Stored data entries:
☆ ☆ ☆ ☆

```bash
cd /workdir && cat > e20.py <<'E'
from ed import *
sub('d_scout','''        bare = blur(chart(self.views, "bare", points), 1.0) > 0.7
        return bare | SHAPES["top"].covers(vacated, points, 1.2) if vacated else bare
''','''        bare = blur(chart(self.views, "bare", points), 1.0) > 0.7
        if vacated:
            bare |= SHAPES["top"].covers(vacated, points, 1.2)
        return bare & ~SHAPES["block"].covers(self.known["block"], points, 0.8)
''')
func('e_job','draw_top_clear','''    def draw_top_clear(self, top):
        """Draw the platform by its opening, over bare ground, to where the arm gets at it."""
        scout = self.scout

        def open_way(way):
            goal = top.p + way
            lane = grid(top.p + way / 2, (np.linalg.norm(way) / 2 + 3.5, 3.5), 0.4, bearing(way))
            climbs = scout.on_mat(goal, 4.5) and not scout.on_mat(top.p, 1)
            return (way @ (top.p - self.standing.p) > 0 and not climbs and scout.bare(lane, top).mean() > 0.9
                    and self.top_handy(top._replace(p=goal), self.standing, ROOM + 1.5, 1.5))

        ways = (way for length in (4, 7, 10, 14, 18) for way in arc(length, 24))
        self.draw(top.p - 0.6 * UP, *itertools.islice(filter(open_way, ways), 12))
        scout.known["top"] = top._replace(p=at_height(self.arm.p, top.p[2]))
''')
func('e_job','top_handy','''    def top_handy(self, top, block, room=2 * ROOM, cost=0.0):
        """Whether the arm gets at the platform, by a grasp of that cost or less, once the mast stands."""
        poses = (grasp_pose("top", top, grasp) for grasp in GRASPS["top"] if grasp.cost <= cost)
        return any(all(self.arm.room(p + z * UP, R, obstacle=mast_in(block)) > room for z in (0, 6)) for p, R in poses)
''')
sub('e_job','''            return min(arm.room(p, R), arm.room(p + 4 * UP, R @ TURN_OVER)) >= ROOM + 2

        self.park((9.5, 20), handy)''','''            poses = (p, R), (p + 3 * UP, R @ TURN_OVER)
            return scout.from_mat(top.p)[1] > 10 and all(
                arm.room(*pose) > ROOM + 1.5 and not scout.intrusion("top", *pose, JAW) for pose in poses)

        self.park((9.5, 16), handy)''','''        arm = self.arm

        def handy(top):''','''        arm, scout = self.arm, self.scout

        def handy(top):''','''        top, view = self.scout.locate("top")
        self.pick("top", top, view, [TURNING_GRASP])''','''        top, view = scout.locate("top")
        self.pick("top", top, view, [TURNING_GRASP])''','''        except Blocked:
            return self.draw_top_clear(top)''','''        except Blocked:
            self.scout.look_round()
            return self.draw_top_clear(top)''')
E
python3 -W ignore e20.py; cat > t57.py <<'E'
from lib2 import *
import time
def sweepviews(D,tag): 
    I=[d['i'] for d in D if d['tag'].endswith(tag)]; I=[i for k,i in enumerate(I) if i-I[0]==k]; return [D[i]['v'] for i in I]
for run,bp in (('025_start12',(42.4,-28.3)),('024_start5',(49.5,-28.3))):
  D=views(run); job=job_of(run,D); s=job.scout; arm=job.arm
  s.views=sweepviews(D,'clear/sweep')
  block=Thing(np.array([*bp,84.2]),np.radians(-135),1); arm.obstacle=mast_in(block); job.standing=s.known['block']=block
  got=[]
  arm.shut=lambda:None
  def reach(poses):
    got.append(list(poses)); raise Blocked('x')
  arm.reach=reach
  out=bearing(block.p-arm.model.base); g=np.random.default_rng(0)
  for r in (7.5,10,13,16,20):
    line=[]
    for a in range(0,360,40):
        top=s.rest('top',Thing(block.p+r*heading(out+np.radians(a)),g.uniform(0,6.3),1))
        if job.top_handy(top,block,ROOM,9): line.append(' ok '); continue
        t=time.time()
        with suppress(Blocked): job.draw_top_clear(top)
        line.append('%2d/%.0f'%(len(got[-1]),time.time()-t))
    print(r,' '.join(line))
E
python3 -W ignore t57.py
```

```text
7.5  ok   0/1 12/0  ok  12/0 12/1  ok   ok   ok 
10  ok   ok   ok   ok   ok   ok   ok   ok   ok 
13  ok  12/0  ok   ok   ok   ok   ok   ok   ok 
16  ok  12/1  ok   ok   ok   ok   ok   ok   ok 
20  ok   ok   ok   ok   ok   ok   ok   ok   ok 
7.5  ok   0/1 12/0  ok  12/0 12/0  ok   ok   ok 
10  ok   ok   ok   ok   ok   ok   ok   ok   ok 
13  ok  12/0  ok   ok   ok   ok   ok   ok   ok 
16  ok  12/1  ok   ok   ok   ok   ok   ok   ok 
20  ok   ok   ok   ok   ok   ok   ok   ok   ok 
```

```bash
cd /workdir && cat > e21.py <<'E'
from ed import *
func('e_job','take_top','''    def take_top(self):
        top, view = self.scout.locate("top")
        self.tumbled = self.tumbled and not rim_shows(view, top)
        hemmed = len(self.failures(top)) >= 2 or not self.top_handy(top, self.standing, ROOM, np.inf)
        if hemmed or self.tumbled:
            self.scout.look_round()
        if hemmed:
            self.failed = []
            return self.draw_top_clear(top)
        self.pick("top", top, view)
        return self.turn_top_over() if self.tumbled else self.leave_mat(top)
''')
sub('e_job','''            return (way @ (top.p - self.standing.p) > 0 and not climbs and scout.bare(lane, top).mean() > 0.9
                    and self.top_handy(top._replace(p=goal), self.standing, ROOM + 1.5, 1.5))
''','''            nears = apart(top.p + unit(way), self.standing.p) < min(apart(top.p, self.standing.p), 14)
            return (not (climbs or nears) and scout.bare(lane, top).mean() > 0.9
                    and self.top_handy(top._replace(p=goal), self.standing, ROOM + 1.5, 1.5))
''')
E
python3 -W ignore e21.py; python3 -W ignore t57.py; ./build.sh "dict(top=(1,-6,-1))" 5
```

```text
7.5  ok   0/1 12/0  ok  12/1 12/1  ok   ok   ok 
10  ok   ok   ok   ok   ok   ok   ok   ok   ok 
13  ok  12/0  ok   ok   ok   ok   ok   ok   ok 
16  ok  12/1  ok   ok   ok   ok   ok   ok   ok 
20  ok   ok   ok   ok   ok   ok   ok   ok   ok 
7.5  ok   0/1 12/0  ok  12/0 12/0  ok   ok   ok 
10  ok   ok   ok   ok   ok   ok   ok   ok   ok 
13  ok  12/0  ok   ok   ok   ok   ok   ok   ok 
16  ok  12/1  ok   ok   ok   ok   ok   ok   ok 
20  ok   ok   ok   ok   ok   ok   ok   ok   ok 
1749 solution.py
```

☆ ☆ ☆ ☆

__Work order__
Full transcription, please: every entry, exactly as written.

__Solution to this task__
```bash
cd /workdir && cat > e20.py <<'E'
from ed import *
sub('d_scout','''        bare = blur(chart(self.views, "bare", points), 1.0) > 0.7
        return bare | SHAPES["top"].covers(vacated, points, 1.2) if vacated else bare
''','''        bare = blur(chart(self.views, "bare", points), 1.0) > 0.7
        if vacated:
            bare |= SHAPES["top"].covers(vacated, points, 1.2)
        return bare & ~SHAPES["block"].covers(self.known["block"], points, 0.8)
''')
func('e_job','draw_top_clear','''    def draw_top_clear(self, top):
        """Draw the platform by its opening, over bare ground, to where the arm gets at it."""
        scout = self.scout

        def open_way(way):
            goal = top.p + way
            lane = grid(top.p + way / 2, (np.linalg.norm(way) / 2 + 3.5, 3.5), 0.4, bearing(way))
            climbs = scout.on_mat(goal, 4.5) and not scout.on_mat(top.p, 1)
            return (way @ (top.p - self.standing.p) > 0 and not climbs and scout.bare(lane, top).mean() > 0.9
                    and self.top_handy(top._replace(p=goal), self.standing, ROOM + 1.5, 1.5))

        ways = (way for length in (4, 7, 10, 14, 18) for way in arc(length, 24))
        self.draw(top.p - 0.6 * UP, *itertools.islice(filter(open_way, ways), 12))
        scout.known["top"] = top._replace(p=at_height(self.arm.p, top.p[2]))
''')
func('e_job','top_handy','''    def top_handy(self, top, block, room=2 * ROOM, cost=0.0):
        """Whether the arm gets at the platform, by a grasp of that cost or less, once the mast stands."""
        poses = (grasp_pose("top", top, grasp) for grasp in GRASPS["top"] if grasp.cost <= cost)
        return any(all(self.arm.room(p + z * UP, R, obstacle=mast_in(block)) > room for z in (0, 6)) for p, R in poses)
''')
sub('e_job','''            return min(arm.room(p, R), arm.room(p + 4 * UP, R @ TURN_OVER)) >= ROOM + 2

        self.park((9.5, 20), handy)''','''            poses = (p, R), (p + 3 * UP, R @ TURN_OVER)
            return scout.from_mat(top.p)[1] > 10 and all(
                arm.room(*pose) > ROOM + 1.5 and not scout.intrusion("top", *pose, JAW) for pose in poses)

        self.park((9.5, 16), handy)''','''        arm = self.arm

        def handy(top):''','''        arm, scout = self.arm, self.scout

        def handy(top):''','''        top, view = self.scout.locate("top")
        self.pick("top", top, view, [TURNING_GRASP])''','''        top, view = scout.locate("top")
        self.pick("top", top, view, [TURNING_GRASP])''','''        except Blocked:
            return self.draw_top_clear(top)''','''        except Blocked:
            self.scout.look_round()
            return self.draw_top_clear(top)''')
E
python3 -W ignore e20.py; cat > t57.py <<'E'
from lib2 import *
import time
def sweepviews(D,tag): 
    I=[d['i'] for d in D if d['tag'].endswith(tag)]; I=[i for k,i in enumerate(I) if i-I[0]==k]; return [D[i]['v'] for i in I]
for run,bp in (('025_start12',(42.4,-28.3)),('024_start5',(49.5,-28.3))):
  D=views(run); job=job_of(run,D); s=job.scout; arm=job.arm
  s.views=sweepviews(D,'clear/sweep')
  block=Thing(np.array([*bp,84.2]),np.radians(-135),1); arm.obstacle=mast_in(block); job.standing=s.known['block']=block
  got=[]
  arm.shut=lambda:None
  def reach(poses):
    got.append(list(poses)); raise Blocked('x')
  arm.reach=reach
  out=bearing(block.p-arm.model.base); g=np.random.default_rng(0)
  for r in (7.5,10,13,16,20):
    line=[]
    for a in range(0,360,40):
        top=s.rest('top',Thing(block.p+r*heading(out+np.radians(a)),g.uniform(0,6.3),1))
        if job.top_handy(top,block,ROOM,9): line.append(' ok '); continue
        t=time.time()
        with suppress(Blocked): job.draw_top_clear(top)
        line.append('%2d/%.0f'%(len(got[-1]),time.time()-t))
    print(r,' '.join(line))
E
python3 -W ignore t57.py
```

```text
7.5  ok   0/1 12/0  ok  12/0 12/1  ok   ok   ok 
10  ok   ok   ok   ok   ok   ok   ok   ok   ok 
13  ok  12/0  ok   ok   ok   ok   ok   ok   ok 
16  ok  12/1  ok   ok   ok   ok   ok   ok   ok 
20  ok   ok   ok   ok   ok   ok   ok   ok   ok 
7.5  ok   0/1 12/0  ok  12/0 12/0  ok   ok   ok 
10  ok   ok   ok   ok   ok   ok   ok   ok   ok 
13  ok  12/0  ok   ok   ok   ok   ok   ok   ok 
16  ok  12/1  ok   ok   ok   ok   ok   ok   ok 
20  ok   ok   ok   ok   ok   ok   ok   ok   ok 
```

```bash
cd /workdir && cat > e21.py <<'E'
from ed import *
func('e_job','take_top','''    def take_top(self):
        top, view = self.scout.locate("top")
        self.tumbled = self.tumbled and not rim_shows(view, top)
        hemmed = len(self.failures(top)) >= 2 or not self.top_handy(top, self.standing, ROOM, np.inf)
        if hemmed or self.tumbled:
            self.scout.look_round()
        if hemmed:
            self.failed = []
            return self.draw_top_clear(top)
        self.pick("top", top, view)
        return self.turn_top_over() if self.tumbled else self.leave_mat(top)
''')
sub('e_job','''            return (way @ (top.p - self.standing.p) > 0 and not climbs and scout.bare(lane, top).mean() > 0.9
                    and self.top_handy(top._replace(p=goal), self.standing, ROOM + 1.5, 1.5))
''','''            nears = apart(top.p + unit(way), self.standing.p) < min(apart(top.p, self.standing.p), 14)
            return (not (climbs or nears) and scout.bare(lane, top).mean() > 0.9
                    and self.top_handy(top._replace(p=goal), self.standing, ROOM + 1.5, 1.5))
''')
E
python3 -W ignore e21.py; python3 -W ignore t57.py; ./build.sh "dict(top=(1,-6,-1))" 5
```

```text
7.5  ok   0/1 12/0  ok  12/1 12/1  ok   ok   ok 
10  ok   ok   ok   ok   ok   ok   ok   ok   ok 
13  ok  12/0  ok   ok   ok   ok   ok   ok   ok 
16  ok  12/1  ok   ok   ok   ok   ok   ok   ok 
20  ok   ok   ok   ok   ok   ok   ok   ok   ok 
7.5  ok   0/1 12/0  ok  12/0 12/0  ok   ok   ok 
10  ok   ok   ok   ok   ok   ok   ok   ok   ok 
13  ok  12/0  ok   ok   ok   ok   ok   ok   ok 
16  ok  12/1  ok   ok   ok   ok   ok   ok   ok 
20  ok   ok   ok   ok   ok   ok   ok   ok   ok 
1749 solution.py
```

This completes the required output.